Few Supreme Court cases get as much play as Caperton v. Massey and Citizens United v. Federal Election Commission. The pundits, of course, all have an opinion. Then President Barack Obama referred to the decision in his first State of the Union address, arguing that Citizens “reversed a century of law” and “will open the floodgates for special interests.” This caused Justice Samuel Alito, who was in the audience, to roll his eyes, shake his head and mouth the words “Not true.” Predictably enough, his indignant moment was caught on tape and sent the blogosphere into conniptions.

Former Justice Sandra Day O’Connor offered a more subtle reaction to the court’s decision last week, during a symposium that was co-sponsored by the Aspen Institute and the Sandra Day O’Connor Project on the State of the Judiciary at Georgetown Law.
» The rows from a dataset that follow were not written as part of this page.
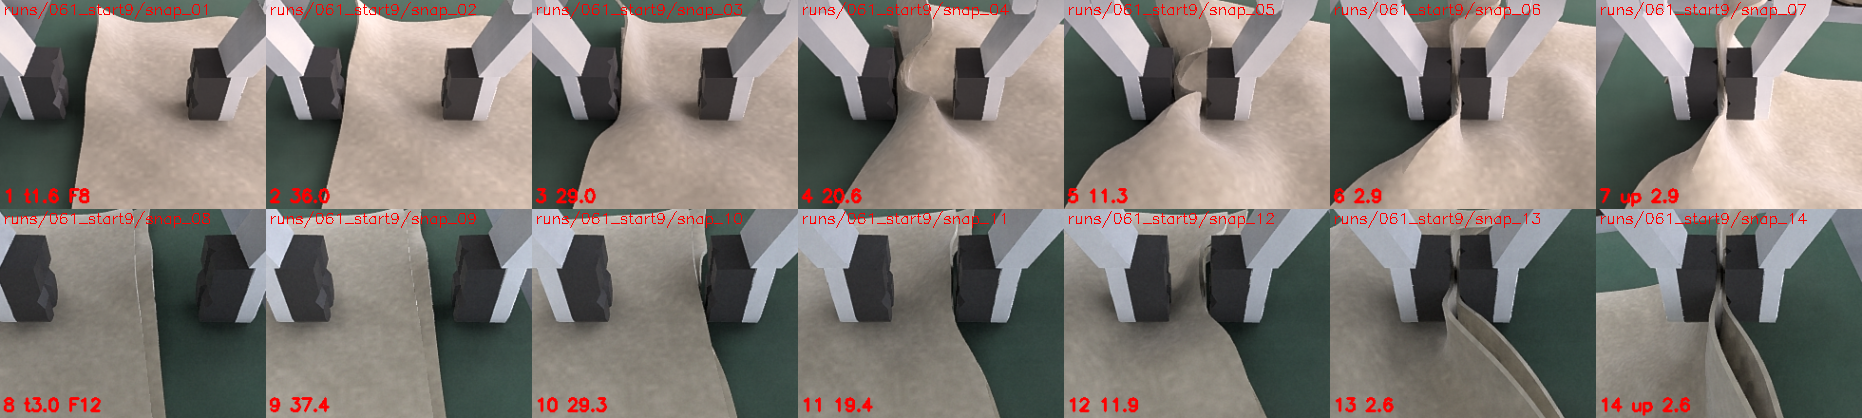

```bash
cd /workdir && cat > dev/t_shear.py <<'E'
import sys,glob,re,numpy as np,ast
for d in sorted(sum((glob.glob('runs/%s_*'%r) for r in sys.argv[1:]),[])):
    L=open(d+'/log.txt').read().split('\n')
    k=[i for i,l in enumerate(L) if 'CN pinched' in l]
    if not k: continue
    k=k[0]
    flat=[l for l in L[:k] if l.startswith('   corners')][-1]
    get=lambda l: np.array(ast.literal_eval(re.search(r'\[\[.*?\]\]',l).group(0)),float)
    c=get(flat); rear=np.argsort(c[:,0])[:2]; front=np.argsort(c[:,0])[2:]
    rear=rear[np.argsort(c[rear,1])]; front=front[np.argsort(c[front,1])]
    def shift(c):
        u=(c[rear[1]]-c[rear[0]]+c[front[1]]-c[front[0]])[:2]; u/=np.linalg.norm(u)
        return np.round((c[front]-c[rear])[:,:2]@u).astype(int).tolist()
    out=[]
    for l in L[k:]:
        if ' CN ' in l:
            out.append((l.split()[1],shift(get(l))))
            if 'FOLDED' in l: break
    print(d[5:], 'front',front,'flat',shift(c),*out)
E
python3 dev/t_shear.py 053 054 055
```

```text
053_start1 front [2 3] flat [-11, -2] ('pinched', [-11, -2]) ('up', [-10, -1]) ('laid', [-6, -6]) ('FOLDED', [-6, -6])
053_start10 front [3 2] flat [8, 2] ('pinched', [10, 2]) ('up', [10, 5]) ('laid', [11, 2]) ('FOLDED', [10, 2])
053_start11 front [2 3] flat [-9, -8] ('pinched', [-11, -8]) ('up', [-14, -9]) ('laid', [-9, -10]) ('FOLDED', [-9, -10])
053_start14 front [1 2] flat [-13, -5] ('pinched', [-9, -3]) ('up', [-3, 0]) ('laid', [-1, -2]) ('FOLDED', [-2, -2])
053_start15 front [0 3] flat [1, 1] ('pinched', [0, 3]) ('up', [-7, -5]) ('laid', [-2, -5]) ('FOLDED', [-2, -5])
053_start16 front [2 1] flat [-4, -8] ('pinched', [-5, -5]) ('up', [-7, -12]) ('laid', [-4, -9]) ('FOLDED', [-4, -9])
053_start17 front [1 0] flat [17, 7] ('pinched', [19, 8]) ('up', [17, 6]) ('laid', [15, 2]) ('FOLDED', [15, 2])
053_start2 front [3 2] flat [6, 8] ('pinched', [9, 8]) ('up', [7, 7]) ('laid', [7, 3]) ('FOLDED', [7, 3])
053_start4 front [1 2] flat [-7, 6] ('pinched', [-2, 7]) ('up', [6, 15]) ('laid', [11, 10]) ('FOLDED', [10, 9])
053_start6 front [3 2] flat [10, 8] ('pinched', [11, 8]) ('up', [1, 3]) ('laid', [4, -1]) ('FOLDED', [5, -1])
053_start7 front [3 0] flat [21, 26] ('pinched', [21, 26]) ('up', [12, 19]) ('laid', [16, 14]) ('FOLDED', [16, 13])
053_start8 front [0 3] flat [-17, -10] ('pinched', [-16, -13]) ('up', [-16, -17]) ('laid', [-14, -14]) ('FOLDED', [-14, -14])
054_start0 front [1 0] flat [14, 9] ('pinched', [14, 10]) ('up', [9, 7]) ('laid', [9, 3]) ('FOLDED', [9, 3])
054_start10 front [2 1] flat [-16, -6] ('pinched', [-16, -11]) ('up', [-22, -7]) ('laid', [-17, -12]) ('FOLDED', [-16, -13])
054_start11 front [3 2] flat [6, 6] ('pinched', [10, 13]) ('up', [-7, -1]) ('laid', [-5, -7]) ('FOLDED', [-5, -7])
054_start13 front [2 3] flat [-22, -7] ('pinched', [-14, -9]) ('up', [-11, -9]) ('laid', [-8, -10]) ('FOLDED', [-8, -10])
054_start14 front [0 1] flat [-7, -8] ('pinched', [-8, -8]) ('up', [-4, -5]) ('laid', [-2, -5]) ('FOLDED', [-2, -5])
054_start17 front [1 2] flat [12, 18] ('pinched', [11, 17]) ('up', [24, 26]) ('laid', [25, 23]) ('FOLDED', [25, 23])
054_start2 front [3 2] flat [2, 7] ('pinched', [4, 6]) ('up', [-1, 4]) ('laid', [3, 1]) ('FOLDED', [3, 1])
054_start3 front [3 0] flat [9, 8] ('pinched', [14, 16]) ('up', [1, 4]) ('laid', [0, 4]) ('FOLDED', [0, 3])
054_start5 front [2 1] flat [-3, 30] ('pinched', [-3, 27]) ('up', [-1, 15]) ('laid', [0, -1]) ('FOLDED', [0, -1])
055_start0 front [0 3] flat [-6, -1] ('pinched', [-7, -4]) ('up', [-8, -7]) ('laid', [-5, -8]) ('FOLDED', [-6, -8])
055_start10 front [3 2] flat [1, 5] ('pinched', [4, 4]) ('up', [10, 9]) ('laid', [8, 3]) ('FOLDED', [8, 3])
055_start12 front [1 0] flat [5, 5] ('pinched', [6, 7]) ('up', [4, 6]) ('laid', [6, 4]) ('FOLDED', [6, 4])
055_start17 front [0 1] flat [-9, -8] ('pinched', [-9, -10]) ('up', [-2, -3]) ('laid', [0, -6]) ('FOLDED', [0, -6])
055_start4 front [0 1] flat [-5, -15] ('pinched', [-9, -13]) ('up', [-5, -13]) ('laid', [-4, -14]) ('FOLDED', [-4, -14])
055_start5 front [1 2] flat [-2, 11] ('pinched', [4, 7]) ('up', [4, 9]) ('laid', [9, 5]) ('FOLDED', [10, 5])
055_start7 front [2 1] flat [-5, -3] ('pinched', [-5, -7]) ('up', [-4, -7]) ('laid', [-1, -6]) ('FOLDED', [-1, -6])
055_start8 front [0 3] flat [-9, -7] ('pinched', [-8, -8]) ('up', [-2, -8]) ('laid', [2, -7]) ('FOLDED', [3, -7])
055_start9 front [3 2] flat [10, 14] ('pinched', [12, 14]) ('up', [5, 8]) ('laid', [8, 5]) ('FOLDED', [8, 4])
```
Discussing the current state of the judiciary with Wolf Blitzer, she joked, “Gosh, I step away for a couple of years and there’s no telling what’s going to happen.”

O’Connor, a passionate advocate of judicial reform, has some cause for concern. The decision in Citizens United has the potential to open up elections for state judges to derive further influence from special interests, unduly influencing a branch of government meant to be impartial.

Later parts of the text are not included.